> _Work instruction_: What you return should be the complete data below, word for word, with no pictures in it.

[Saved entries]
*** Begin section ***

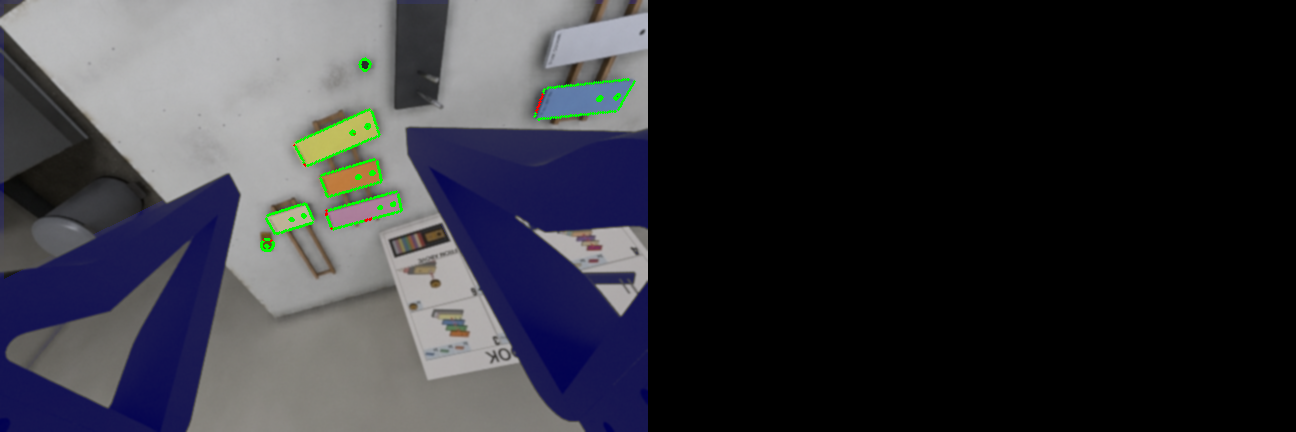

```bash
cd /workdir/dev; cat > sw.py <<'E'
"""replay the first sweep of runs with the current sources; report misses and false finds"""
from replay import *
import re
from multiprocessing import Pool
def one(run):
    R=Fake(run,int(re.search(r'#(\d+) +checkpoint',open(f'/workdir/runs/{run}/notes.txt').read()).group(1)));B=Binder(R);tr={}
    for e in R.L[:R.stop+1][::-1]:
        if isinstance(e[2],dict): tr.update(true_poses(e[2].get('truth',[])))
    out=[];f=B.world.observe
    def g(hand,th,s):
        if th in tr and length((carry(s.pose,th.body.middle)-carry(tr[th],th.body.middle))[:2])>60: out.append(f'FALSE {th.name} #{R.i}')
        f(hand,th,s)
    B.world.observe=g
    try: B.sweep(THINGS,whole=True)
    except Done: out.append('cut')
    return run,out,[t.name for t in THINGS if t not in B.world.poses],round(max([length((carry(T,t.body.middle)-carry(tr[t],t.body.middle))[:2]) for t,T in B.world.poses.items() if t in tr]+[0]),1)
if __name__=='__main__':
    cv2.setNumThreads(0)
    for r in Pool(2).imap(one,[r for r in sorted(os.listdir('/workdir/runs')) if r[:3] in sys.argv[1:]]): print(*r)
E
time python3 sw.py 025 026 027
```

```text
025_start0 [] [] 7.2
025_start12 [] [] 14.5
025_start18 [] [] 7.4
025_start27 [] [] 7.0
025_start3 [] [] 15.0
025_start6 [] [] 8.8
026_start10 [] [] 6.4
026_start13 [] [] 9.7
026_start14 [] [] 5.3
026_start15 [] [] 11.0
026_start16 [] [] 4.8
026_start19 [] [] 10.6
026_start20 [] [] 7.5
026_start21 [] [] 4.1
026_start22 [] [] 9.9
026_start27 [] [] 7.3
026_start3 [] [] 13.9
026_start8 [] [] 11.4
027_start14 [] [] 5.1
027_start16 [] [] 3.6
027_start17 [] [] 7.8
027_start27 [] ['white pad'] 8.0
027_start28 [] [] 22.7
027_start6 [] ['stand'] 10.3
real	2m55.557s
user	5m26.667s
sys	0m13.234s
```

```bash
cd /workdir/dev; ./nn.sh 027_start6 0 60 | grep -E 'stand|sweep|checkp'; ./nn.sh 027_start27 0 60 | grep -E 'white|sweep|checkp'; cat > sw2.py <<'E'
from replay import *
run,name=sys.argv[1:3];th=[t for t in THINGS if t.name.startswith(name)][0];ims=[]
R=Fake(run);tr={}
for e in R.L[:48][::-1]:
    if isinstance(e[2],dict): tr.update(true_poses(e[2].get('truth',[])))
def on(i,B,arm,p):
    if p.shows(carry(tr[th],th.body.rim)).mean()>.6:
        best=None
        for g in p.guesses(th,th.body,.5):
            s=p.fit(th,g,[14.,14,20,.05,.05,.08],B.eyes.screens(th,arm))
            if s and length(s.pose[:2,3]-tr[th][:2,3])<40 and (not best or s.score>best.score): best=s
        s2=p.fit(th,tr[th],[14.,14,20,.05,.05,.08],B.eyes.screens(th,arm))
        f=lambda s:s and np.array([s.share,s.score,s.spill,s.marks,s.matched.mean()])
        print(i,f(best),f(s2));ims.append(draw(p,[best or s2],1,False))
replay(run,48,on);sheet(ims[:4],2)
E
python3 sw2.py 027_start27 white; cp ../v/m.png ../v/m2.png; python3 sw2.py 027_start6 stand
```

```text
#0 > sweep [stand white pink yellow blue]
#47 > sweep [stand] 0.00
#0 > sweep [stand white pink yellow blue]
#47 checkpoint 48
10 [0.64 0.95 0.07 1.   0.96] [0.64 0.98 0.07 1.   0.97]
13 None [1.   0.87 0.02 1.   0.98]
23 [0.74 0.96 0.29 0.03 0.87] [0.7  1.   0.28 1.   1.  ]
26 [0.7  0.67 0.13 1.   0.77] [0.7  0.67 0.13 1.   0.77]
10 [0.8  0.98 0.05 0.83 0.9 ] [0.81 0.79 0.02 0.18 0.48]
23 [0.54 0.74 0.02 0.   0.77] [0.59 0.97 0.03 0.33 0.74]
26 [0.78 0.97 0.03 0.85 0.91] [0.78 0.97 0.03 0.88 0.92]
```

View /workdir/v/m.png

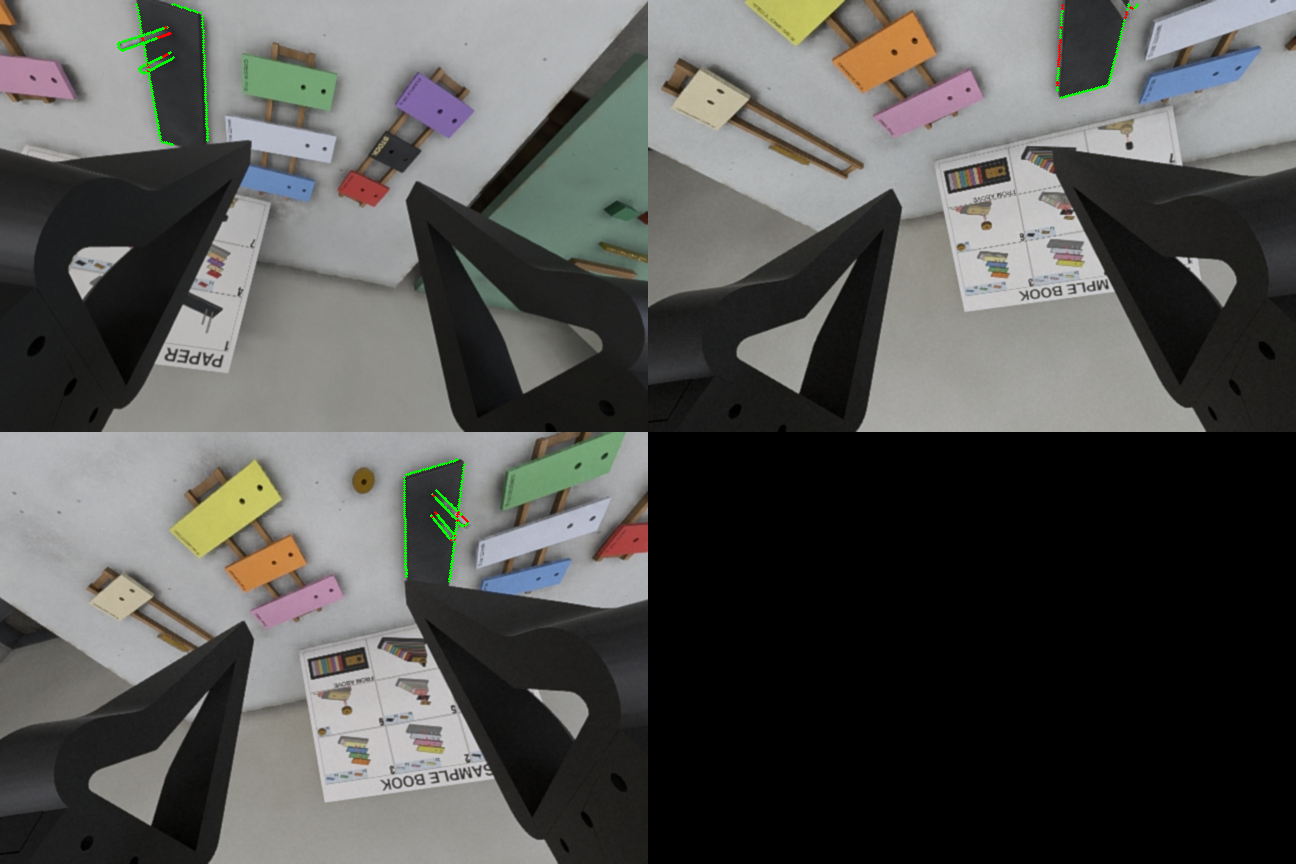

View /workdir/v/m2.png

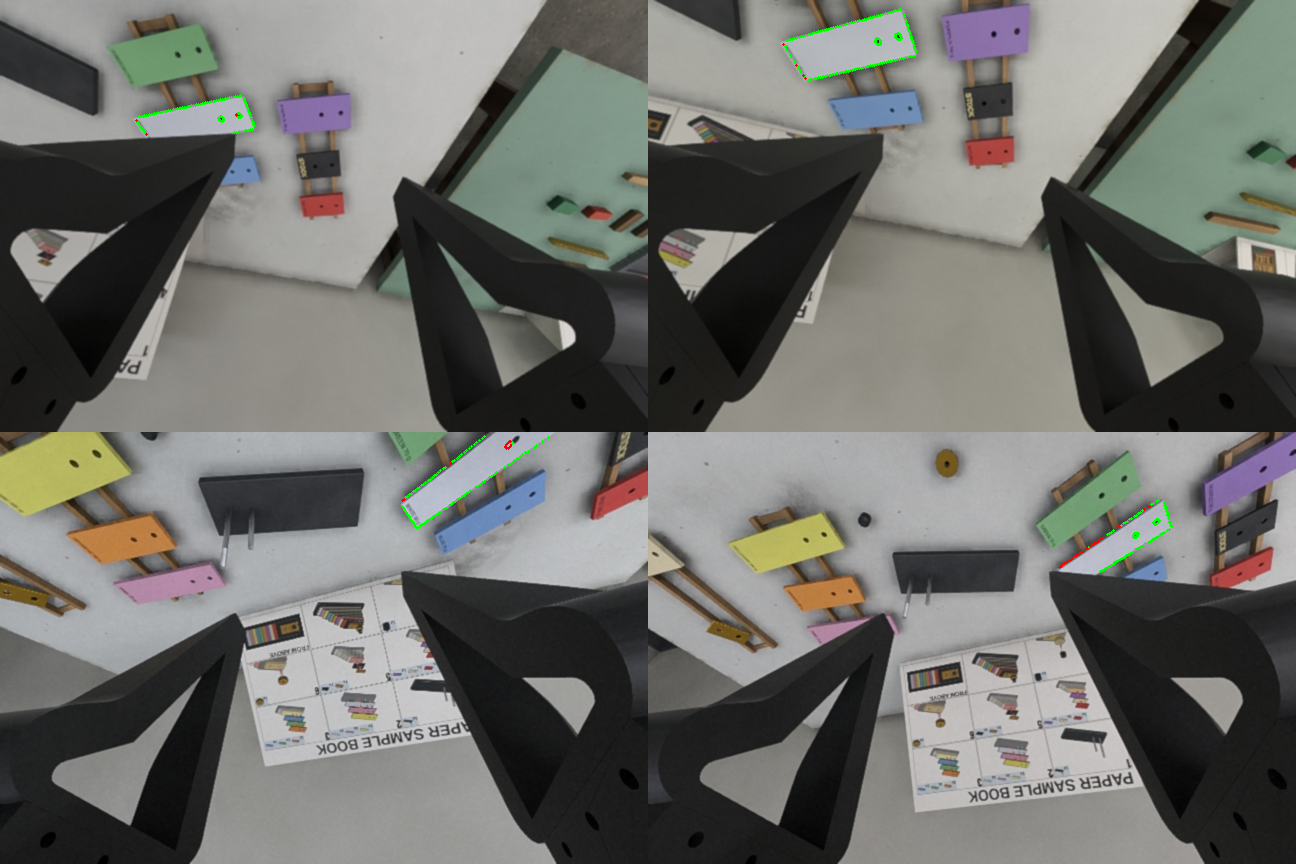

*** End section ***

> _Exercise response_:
```bash
cd /workdir/dev; cat > sw.py <<'E'
"""replay the first sweep of runs with the current sources; report misses and false finds"""
from replay import *
import re
from multiprocessing import Pool
def one(run):
    R=Fake(run,int(re.search(r'#(\d+) +checkpoint',open(f'/workdir/runs/{run}/notes.txt').read()).group(1)));B=Binder(R);tr={}
    for e in R.L[:R.stop+1][::-1]:
        if isinstance(e[2],dict): tr.update(true_poses(e[2].get('truth',[])))
    out=[];f=B.world.observe
    def g(hand,th,s):
        if th in tr and length((carry(s.pose,th.body.middle)-carry(tr[th],th.body.middle))[:2])>60: out.append(f'FALSE {th.name} #{R.i}')
        f(hand,th,s)
    B.world.observe=g
    try: B.sweep(THINGS,whole=True)
    except Done: out.append('cut')
    return run,out,[t.name for t in THINGS if t not in B.world.poses],round(max([length((carry(T,t.body.middle)-carry(tr[t],t.body.middle))[:2]) for t,T in B.world.poses.items() if t in tr]+[0]),1)
if __name__=='__main__':
    cv2.setNumThreads(0)
    for r in Pool(2).imap(one,[r for r in sorted(os.listdir('/workdir/runs')) if r[:3] in sys.argv[1:]]): print(*r)
E
time python3 sw.py 025 026 027
```

```text
025_start0 [] [] 7.2
025_start12 [] [] 14.5
025_start18 [] [] 7.4
025_start27 [] [] 7.0
025_start3 [] [] 15.0
025_start6 [] [] 8.8
026_start10 [] [] 6.4
026_start13 [] [] 9.7
026_start14 [] [] 5.3
026_start15 [] [] 11.0
026_start16 [] [] 4.8
026_start19 [] [] 10.6
026_start20 [] [] 7.5
026_start21 [] [] 4.1
026_start22 [] [] 9.9
026_start27 [] [] 7.3
026_start3 [] [] 13.9
026_start8 [] [] 11.4
027_start14 [] [] 5.1
027_start16 [] [] 3.6
027_start17 [] [] 7.8
027_start27 [] ['white pad'] 8.0
027_start28 [] [] 22.7
027_start6 [] ['stand'] 10.3
real	2m55.557s
user	5m26.667s
sys	0m13.234s
```

```bash
cd /workdir/dev; ./nn.sh 027_start6 0 60 | grep -E 'stand|sweep|checkp'; ./nn.sh 027_start27 0 60 | grep -E 'white|sweep|checkp'; cat > sw2.py <<'E'
from replay import *
run,name=sys.argv[1:3];th=[t for t in THINGS if t.name.startswith(name)][0];ims=[]
R=Fake(run);tr={}
for e in R.L[:48][::-1]:
    if isinstance(e[2],dict): tr.update(true_poses(e[2].get('truth',[])))
def on(i,B,arm,p):
    if p.shows(carry(tr[th],th.body.rim)).mean()>.6:
        best=None
        for g in p.guesses(th,th.body,.5):
            s=p.fit(th,g,[14.,14,20,.05,.05,.08],B.eyes.screens(th,arm))
            if s and length(s.pose[:2,3]-tr[th][:2,3])<40 and (not best or s.score>best.score): best=s
        s2=p.fit(th,tr[th],[14.,14,20,.05,.05,.08],B.eyes.screens(th,arm))
        f=lambda s:s and np.array([s.share,s.score,s.spill,s.marks,s.matched.mean()])
        print(i,f(best),f(s2));ims.append(draw(p,[best or s2],1,False))
replay(run,48,on);sheet(ims[:4],2)
E
python3 sw2.py 027_start27 white; cp ../v/m.png ../v/m2.png; python3 sw2.py 027_start6 stand
```

```text
#0 > sweep [stand white pink yellow blue]
#47 > sweep [stand] 0.00
#0 > sweep [stand white pink yellow blue]
#47 checkpoint 48
10 [0.64 0.95 0.07 1.   0.96] [0.64 0.98 0.07 1.   0.97]
13 None [1.   0.87 0.02 1.   0.98]
23 [0.74 0.96 0.29 0.03 0.87] [0.7  1.   0.28 1.   1.  ]
26 [0.7  0.67 0.13 1.   0.77] [0.7  0.67 0.13 1.   0.77]
10 [0.8  0.98 0.05 0.83 0.9 ] [0.81 0.79 0.02 0.18 0.48]
23 [0.54 0.74 0.02 0.   0.77] [0.59 0.97 0.03 0.33 0.74]
26 [0.78 0.97 0.03 0.85 0.91] [0.78 0.97 0.03 0.88 0.92]
```

View /workdir/v/m.png


View /workdir/v/m2.png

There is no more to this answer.